Spending an hour to learn and use sed/xargs is good use of time. Bringing in the xkcd formula has nothing to do with that. It could/should have been done as a one-off whether manually or scripted. Automation doesn't make sense unless you plan to keep putting me function arguments in an undesired order.

I would have put in time sooner to use a static typed language the can reliably reactor in the IDE with a click.

dontreact•6mo ago
The flip side of this is that for some tasks (especially in ml/ai), doing it manually at least a few times gives you a sense of what is correct and a better sense of detail.

For example, spending the time to label a few examples yourself instead of just blindly sending it out to labeling.

(Not always the case, but another thing to keep in mind besides total time saved and value of learning)

more_corn•6mo ago
“Considered harmful” is considered harmful
V__•6mo ago
> Automating the easy things is how you build the skills, mindset, and muscle-memory to automate the hard things.

I agree with the statement, yet I think it misses the point. Hyperbole: Pressing play on a mp3 robs you of the experience of learning to play all instruments yourself. They key question is whether automating is a task one wants to improve in at all.

phendrenad2•6mo ago
I agree. The author spent an hour of trying to use 'sed', and the next time, they thought better and used Python! That's a valuable lesson right there! ;)
al_borland•6mo ago
There is also the situation where if it doesn’t get automated, it won’t be done at all. Some things are just too annoying to manually do, especially if it would be nice if they were done more than once.

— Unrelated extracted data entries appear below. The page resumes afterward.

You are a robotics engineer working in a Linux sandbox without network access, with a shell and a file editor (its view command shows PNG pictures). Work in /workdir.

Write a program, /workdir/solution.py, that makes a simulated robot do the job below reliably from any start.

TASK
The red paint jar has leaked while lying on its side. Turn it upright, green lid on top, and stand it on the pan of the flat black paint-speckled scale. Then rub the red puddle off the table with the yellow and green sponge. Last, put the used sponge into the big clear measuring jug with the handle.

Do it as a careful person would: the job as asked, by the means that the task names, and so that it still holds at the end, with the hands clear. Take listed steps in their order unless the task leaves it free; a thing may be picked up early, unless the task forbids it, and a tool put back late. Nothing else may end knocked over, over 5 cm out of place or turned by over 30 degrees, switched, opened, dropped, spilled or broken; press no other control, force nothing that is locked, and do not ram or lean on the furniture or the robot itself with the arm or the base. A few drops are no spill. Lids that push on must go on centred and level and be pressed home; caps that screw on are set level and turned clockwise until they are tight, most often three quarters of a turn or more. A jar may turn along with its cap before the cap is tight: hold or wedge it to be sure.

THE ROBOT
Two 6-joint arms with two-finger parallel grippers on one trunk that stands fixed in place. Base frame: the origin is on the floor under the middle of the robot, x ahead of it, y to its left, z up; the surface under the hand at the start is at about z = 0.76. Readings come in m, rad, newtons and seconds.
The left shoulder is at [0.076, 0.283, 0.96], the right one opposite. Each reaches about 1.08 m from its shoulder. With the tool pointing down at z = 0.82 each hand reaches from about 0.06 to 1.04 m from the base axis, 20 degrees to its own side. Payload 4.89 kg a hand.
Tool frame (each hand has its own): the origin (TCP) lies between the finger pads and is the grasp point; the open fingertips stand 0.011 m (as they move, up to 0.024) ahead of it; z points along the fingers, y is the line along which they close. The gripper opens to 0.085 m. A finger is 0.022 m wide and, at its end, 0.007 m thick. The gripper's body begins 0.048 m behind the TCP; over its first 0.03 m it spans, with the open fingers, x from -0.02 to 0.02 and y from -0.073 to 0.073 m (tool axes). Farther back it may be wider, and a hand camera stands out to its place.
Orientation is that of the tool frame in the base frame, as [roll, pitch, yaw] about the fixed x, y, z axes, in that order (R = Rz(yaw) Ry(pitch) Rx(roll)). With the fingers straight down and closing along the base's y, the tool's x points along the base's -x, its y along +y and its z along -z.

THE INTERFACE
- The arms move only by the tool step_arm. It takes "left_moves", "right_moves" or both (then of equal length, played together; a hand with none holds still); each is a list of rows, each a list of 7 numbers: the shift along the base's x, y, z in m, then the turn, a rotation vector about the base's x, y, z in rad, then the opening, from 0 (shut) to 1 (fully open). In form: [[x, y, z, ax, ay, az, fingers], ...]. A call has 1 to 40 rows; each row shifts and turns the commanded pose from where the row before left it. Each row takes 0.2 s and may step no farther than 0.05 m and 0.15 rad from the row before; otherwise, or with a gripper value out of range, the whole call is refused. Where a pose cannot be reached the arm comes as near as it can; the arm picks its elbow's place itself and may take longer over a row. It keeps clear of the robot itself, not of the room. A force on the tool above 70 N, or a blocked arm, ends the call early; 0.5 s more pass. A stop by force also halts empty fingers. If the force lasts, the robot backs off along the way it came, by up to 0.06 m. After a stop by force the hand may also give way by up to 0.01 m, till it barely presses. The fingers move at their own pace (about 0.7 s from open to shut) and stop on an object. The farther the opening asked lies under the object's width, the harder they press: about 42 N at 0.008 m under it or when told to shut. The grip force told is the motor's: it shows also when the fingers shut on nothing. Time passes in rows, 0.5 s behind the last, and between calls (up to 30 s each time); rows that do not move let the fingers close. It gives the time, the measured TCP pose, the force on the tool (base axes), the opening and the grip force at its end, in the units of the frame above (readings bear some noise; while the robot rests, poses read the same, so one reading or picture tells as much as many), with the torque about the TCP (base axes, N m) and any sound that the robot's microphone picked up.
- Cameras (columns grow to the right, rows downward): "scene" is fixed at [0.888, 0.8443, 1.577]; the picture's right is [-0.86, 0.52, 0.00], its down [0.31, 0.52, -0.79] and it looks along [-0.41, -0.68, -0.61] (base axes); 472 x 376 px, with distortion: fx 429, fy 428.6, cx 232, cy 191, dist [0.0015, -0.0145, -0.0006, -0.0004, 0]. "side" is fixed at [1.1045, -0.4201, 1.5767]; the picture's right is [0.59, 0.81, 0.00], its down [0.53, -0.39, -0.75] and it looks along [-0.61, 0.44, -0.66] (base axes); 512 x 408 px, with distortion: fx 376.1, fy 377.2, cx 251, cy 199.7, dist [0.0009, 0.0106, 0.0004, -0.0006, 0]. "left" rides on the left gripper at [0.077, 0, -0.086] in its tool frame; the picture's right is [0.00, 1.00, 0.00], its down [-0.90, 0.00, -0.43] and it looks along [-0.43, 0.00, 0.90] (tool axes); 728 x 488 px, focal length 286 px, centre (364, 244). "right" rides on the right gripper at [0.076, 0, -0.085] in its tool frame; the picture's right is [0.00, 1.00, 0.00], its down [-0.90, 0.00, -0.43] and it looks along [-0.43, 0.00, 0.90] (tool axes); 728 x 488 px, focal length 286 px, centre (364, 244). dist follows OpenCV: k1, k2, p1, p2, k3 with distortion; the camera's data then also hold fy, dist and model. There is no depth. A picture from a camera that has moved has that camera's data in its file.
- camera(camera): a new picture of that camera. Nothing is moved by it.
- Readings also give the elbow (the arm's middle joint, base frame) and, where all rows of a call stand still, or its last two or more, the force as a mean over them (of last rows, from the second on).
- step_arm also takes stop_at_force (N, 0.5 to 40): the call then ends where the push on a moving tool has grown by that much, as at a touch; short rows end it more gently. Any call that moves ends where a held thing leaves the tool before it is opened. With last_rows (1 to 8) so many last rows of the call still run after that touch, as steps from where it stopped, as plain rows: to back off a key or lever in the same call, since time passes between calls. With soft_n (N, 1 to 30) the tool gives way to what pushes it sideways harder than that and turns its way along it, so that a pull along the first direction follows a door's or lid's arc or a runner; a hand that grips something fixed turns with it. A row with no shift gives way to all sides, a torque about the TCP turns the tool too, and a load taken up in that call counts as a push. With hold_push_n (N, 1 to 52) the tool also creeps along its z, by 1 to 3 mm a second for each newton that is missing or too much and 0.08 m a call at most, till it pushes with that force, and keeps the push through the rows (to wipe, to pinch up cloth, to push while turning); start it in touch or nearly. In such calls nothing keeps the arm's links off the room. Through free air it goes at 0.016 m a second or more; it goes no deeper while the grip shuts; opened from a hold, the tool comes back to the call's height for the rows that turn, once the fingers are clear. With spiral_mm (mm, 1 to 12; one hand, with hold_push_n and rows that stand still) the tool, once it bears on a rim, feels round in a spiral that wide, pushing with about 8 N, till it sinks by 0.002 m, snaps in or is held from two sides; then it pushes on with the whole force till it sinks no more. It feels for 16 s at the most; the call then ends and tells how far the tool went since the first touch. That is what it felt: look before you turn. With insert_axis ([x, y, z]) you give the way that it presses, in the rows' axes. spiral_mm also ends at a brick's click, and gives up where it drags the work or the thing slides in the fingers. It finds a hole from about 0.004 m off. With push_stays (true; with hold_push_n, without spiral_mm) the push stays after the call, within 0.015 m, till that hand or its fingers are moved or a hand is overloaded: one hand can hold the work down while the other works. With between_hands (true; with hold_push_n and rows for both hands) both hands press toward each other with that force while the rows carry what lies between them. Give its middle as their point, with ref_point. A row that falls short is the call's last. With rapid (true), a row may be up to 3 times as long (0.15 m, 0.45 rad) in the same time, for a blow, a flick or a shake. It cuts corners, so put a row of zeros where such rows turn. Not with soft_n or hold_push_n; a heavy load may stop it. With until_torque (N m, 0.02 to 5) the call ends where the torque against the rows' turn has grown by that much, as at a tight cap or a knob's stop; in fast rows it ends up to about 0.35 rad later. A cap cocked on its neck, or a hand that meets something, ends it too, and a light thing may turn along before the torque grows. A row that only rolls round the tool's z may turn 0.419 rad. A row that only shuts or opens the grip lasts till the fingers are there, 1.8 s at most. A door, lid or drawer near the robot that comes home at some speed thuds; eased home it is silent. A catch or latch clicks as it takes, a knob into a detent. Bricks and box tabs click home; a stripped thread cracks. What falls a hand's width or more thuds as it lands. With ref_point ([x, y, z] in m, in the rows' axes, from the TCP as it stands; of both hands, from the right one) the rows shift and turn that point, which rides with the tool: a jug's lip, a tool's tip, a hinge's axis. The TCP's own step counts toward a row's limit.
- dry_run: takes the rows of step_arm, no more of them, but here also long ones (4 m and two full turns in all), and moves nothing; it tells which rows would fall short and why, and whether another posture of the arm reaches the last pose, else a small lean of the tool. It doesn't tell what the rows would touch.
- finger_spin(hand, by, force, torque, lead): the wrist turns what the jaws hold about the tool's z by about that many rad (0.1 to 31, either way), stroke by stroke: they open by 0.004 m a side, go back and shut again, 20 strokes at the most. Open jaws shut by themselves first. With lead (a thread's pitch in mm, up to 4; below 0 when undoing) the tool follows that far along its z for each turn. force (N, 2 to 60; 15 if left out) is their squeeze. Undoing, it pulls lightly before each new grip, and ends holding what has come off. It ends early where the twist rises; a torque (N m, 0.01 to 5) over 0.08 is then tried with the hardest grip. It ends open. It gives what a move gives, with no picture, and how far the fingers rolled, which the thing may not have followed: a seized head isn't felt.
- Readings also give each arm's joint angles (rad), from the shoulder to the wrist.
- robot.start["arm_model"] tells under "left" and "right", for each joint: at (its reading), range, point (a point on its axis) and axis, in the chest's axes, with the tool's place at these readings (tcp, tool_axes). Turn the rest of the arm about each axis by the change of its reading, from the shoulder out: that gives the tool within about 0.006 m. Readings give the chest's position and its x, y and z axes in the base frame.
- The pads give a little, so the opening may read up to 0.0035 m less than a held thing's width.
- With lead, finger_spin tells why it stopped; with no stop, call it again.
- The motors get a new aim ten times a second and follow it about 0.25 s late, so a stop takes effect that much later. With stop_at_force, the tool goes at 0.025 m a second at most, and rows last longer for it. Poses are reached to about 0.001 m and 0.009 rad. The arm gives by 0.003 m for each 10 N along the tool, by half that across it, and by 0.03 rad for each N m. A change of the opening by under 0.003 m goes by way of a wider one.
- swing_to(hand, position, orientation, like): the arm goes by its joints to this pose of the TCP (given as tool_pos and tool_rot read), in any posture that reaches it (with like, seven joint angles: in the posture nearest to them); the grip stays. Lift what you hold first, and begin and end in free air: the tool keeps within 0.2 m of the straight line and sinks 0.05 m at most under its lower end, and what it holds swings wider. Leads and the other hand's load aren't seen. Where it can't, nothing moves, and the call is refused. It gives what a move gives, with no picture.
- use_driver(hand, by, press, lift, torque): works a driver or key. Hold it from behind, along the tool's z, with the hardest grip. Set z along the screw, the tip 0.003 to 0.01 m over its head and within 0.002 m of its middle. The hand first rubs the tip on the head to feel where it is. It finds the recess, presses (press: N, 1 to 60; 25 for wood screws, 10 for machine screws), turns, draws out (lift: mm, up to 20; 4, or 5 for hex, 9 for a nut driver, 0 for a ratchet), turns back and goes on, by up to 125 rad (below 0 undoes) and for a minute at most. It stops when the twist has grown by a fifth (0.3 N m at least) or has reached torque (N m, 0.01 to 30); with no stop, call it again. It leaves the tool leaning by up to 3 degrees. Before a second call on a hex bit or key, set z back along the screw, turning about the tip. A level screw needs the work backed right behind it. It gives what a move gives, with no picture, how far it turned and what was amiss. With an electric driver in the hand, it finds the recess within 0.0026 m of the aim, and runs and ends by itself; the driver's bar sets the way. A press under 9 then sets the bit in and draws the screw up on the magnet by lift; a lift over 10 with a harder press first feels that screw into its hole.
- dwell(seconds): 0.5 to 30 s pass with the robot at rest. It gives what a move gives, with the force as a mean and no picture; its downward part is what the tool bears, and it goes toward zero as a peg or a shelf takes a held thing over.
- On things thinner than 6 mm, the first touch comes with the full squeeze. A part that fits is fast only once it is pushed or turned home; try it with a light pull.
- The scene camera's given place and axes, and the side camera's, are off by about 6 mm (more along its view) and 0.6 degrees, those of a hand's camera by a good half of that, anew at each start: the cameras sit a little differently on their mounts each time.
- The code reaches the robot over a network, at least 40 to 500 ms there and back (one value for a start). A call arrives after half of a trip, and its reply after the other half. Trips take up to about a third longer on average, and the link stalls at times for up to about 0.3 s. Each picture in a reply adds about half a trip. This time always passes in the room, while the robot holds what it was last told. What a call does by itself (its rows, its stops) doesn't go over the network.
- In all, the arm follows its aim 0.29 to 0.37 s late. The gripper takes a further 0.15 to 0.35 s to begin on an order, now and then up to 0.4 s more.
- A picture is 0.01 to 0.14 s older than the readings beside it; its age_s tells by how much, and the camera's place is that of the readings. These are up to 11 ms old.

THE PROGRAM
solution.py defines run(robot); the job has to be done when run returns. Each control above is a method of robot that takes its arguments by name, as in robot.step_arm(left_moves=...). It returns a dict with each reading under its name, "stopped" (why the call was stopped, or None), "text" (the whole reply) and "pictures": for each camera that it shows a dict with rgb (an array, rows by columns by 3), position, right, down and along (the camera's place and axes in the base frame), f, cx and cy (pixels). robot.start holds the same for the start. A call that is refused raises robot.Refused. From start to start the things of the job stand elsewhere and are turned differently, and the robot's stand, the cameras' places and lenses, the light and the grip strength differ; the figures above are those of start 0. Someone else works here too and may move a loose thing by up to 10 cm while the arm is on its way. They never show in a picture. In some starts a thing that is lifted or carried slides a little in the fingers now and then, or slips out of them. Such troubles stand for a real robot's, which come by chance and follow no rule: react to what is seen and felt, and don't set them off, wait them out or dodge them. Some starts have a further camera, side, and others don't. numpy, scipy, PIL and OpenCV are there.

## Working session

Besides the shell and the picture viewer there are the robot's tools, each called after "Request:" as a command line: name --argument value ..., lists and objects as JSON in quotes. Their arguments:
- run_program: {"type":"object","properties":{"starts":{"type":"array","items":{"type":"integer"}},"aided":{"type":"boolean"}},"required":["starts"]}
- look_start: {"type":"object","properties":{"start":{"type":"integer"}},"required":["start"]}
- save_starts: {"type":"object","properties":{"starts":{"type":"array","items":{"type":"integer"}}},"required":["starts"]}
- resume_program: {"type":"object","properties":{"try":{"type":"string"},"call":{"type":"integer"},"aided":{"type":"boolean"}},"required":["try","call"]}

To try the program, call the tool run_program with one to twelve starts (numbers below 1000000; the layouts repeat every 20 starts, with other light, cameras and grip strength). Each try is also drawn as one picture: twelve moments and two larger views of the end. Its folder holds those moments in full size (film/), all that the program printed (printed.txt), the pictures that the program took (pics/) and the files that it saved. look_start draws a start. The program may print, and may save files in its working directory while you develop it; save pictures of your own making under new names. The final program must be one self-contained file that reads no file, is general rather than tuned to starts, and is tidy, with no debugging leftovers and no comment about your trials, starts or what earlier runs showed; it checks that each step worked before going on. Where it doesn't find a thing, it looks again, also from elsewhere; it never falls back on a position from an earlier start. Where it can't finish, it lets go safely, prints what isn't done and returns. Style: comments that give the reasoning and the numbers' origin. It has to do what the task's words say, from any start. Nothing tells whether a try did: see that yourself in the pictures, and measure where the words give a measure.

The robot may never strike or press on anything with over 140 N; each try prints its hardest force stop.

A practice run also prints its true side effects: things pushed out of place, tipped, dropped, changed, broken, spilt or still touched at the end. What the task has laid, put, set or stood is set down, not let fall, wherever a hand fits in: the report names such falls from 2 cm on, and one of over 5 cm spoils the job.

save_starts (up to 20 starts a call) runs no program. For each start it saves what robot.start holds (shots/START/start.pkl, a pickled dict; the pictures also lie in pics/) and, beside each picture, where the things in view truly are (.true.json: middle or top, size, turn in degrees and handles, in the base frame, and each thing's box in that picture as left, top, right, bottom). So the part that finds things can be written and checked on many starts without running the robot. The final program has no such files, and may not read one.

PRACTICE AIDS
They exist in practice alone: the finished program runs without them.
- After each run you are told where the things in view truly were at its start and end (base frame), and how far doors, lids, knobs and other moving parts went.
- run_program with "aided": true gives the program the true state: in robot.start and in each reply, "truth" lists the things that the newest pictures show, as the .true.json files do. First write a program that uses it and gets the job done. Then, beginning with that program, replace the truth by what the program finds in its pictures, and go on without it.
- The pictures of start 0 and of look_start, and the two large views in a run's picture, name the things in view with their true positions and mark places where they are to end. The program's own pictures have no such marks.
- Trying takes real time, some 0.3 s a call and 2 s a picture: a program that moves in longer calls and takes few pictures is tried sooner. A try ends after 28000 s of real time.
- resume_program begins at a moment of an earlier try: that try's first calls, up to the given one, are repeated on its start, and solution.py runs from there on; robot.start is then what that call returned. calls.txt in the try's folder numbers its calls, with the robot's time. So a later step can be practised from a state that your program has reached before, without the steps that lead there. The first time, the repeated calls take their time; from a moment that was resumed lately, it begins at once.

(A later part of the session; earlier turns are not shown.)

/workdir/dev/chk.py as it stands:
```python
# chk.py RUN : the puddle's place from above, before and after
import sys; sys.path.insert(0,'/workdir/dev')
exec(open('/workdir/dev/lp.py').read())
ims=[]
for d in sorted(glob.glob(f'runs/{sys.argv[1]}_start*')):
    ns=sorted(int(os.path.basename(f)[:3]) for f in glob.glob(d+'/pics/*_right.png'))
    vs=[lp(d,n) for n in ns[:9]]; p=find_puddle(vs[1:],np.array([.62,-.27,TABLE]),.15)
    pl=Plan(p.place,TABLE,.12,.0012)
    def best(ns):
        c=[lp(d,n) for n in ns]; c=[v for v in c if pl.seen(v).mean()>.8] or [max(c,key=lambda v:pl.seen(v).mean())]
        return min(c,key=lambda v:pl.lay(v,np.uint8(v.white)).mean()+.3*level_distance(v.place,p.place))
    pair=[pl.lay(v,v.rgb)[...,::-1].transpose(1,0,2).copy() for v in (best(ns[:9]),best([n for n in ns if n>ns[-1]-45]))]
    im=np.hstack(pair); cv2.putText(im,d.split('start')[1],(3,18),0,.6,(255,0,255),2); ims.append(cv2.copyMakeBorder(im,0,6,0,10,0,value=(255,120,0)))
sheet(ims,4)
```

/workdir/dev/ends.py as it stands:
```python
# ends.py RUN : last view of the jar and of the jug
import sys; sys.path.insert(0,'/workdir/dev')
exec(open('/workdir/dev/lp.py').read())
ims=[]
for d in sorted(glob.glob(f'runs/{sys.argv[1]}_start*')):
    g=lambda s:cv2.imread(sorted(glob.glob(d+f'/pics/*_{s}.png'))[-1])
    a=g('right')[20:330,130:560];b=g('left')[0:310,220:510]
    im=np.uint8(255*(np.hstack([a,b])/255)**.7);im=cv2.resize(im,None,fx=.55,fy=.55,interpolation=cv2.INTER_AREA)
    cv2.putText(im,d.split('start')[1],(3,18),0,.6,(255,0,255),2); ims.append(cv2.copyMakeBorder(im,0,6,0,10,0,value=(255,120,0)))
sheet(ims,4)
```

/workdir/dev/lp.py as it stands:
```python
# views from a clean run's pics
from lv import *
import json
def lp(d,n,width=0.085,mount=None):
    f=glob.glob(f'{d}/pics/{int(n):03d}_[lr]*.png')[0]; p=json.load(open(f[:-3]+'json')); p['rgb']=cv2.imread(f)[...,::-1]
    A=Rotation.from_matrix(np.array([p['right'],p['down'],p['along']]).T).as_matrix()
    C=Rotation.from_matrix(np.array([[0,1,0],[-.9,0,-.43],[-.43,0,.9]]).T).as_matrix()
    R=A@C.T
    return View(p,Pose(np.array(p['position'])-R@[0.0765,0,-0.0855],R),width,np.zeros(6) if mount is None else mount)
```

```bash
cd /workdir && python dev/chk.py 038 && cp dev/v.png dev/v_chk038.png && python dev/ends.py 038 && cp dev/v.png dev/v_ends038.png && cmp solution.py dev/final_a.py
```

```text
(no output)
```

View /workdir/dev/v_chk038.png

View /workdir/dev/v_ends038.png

There is also an aspect of repeatability without mistakes. Assuming the code is good, it removes the human error from the equation, which has value.

atoav•6mo ago
This is about tasks you automate to save time, that however isn't the only reason to automate a task.

A big one for me is to ensure consistency of data, intervals, etc.

banku_brougham•6mo ago
Every day you are building the foundation for the rest of your career. When I can I execute tasks as though need to scale and be instrumented with alarms.